Het wetsontwerp tot Wijziging van de Wet op de Raad van State strekt er in hoofdzaak toe om de hierboven bedoelde afdeling rechtspraak van de Raad van State in te stellen. Ook voorziet het ontwerp in een wijziging van de procedure van de Afdeling voor de geschillen van bestuur, die adviseert over de door de Kroon te nemen beslissingen in beroepszaken. Tenslotte wordt in het ontwerp de mogelijkheid voorgesteld, dat bij beroep op de Kroon de voorzitter van de afdeling, hangende het beroep, de algehele of gedeeltelijke schorsing van het aangevochten besluit kan uitspreken alsmede dat de Kroon bij gegrondverklaring van het beroep schadevergoeding kan toekennen aan degene, die beroep instelde.

Op het moment dat dit wordt geschreven is de behandeling nog in volle gang. Vele amendementen zijn ondertussen ingediend, maar er zijn geen aanwijzingen dat de beide wetsontwerpen de eindstreep niet zullen halen. Namens de SGP-fraktie voerde Ds. Abma het woord. Zijn rede staat hieronder afgedrukt.

ACCENTSVERLEGGING

Wij spreken vandaag over de rechtsbescherming van de burger tegen de overheid, zoals de terminologie luidt.

Bij éérste verkenning zou dit enige bevreemding kunnen oproepen. De burger is het immers juist te doen om rechtsbescherming van de overheid, maar daarmee zijn wij vanmiddag misschien juist bezig.

Het is begrijpelijk dat de kwestie acuut is geworden na de accentsverlegging die zich in de loop van de twintigste eeuw heeft voltrokken. Als ik 't goed zie, dan komt het er in grote lijnen op neer dat de nadruk die voorheen werd gelegd op de vrijheid en eigen rechtssfeer van de burger binnen de rechtsstaat is vervangen door het accent op de gelijkheid binnen de staat, die hoe langer hoe meer het karakter kreeg van een sociale-verzorgingsstaat. Ik heb het idee dat ik mij buiten het kader van deze discussie begeef, wanneer ik heel deze evolutie met kritische kanttekeningen versier.
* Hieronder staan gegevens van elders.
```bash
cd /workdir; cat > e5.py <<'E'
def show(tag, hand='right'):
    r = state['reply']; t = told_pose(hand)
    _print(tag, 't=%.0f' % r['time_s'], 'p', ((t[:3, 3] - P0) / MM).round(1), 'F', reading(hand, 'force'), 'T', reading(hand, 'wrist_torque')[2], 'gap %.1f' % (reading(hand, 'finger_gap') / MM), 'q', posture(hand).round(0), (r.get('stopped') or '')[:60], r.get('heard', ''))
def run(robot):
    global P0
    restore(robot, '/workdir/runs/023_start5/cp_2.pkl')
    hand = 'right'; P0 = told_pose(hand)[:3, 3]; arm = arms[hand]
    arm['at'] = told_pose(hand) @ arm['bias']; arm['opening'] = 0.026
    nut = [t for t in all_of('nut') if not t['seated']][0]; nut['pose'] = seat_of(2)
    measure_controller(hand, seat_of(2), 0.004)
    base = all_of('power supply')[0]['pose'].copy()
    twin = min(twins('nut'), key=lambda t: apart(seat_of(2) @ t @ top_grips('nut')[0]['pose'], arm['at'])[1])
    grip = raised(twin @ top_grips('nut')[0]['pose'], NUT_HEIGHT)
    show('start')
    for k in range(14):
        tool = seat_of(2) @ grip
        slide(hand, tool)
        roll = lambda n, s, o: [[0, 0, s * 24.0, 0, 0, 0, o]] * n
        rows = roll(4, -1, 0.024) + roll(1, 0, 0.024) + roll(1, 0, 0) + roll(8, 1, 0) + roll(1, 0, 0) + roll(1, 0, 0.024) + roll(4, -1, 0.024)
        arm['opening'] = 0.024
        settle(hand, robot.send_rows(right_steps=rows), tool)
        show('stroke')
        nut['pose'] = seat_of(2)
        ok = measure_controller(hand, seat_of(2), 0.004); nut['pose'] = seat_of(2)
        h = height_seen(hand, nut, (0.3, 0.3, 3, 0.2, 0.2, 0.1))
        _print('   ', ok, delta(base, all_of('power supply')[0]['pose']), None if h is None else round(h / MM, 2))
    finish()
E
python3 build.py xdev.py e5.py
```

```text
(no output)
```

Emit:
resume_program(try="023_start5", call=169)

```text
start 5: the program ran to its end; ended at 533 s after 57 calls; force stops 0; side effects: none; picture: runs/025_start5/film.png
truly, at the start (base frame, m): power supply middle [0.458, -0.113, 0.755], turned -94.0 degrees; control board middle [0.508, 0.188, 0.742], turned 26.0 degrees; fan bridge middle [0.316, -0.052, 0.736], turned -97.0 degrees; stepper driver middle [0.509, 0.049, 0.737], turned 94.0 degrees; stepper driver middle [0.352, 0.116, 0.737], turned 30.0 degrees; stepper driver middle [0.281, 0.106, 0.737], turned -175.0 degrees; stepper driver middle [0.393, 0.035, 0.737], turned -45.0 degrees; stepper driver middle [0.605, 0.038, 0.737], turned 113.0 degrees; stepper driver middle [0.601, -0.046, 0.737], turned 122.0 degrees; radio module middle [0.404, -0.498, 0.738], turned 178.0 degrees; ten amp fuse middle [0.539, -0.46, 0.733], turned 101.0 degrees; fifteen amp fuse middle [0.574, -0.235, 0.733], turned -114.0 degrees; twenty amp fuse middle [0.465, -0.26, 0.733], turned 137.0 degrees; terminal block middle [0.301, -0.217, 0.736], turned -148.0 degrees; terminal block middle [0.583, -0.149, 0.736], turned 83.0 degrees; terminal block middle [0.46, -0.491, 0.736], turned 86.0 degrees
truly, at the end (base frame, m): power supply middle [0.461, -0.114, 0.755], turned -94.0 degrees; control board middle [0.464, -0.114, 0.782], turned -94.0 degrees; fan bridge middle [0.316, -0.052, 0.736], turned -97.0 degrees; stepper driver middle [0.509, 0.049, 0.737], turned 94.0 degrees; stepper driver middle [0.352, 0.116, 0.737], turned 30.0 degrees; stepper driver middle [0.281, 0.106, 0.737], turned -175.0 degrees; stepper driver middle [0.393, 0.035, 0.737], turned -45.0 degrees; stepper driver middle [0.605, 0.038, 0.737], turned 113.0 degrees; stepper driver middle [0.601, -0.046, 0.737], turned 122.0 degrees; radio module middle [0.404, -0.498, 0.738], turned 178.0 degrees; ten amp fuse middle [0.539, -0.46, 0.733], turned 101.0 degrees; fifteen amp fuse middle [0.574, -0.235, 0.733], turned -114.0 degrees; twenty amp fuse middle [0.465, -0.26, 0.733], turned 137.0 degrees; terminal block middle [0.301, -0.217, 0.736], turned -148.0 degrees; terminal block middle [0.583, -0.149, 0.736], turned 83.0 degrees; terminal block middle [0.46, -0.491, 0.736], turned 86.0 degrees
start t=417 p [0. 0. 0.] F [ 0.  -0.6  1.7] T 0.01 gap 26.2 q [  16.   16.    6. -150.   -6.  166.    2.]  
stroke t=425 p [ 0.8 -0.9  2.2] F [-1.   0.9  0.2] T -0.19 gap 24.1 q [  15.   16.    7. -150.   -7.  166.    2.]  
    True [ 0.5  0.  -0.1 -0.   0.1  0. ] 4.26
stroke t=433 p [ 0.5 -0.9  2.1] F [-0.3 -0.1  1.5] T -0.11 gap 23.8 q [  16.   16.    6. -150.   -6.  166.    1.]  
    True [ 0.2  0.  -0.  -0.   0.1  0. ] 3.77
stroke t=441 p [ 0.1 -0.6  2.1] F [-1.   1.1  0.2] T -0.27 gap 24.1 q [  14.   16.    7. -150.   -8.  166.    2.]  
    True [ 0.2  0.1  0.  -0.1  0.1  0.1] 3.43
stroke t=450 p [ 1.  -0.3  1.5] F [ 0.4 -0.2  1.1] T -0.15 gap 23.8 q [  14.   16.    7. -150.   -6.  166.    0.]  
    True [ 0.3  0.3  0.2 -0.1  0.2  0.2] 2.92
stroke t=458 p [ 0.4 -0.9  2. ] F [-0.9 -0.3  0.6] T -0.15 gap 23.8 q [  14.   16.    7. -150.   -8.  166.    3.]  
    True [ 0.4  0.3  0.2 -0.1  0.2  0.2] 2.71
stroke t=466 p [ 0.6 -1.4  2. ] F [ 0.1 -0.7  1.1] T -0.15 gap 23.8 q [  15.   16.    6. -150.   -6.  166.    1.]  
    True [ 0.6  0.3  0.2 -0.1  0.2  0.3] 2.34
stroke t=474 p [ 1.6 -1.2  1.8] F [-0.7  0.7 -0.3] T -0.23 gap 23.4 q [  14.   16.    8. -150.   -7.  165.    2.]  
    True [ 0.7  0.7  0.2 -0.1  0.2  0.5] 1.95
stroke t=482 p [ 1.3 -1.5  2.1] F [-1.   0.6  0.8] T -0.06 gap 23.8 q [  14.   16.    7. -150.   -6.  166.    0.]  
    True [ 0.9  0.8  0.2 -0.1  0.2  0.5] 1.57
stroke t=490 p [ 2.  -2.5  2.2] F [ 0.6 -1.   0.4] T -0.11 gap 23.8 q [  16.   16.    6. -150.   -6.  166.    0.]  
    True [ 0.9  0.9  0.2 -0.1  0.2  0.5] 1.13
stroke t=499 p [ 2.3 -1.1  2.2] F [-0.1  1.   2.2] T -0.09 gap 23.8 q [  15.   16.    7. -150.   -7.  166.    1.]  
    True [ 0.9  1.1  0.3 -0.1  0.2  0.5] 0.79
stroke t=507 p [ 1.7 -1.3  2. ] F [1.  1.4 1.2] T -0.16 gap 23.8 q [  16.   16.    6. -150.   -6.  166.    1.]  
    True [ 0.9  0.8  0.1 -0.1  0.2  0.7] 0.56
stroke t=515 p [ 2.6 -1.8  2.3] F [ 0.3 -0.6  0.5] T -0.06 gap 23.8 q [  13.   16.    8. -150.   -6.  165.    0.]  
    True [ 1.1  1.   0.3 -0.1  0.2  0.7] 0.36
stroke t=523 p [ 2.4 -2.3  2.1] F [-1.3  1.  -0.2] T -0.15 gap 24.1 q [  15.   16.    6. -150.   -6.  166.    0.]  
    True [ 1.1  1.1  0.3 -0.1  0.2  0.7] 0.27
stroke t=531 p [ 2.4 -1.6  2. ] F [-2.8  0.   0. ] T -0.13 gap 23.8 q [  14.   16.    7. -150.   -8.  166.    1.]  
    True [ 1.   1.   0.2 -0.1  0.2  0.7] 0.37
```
Het is in de eerste plaats niet de bedoeling dat wij over het hoofd zien dat de burger niet volstrekt onbeschermd staat. Structureel is er immers wel het een en ander mogelijk. Toch blijft de situatie als gevolg van de toenemende overheidsbemoeiingen onbevredigend. Afgezien van de burgerlijke rechtspraak inzake onrechtmatig overheidsbeleid, zijn er twee wegen ingeslagen, namelijk die van het administratief beroep en die van de administratieve rechtspraak, zowel van de administratieve als van de burgerlijke rechter. De hiaten zijn hiermee echter niet opgelost. Het is nu de vraag op welke weg wij voort moeten wandelen.

Beide wegen hebben voordelen. Het administratief beroep heeft de volgende voordelen.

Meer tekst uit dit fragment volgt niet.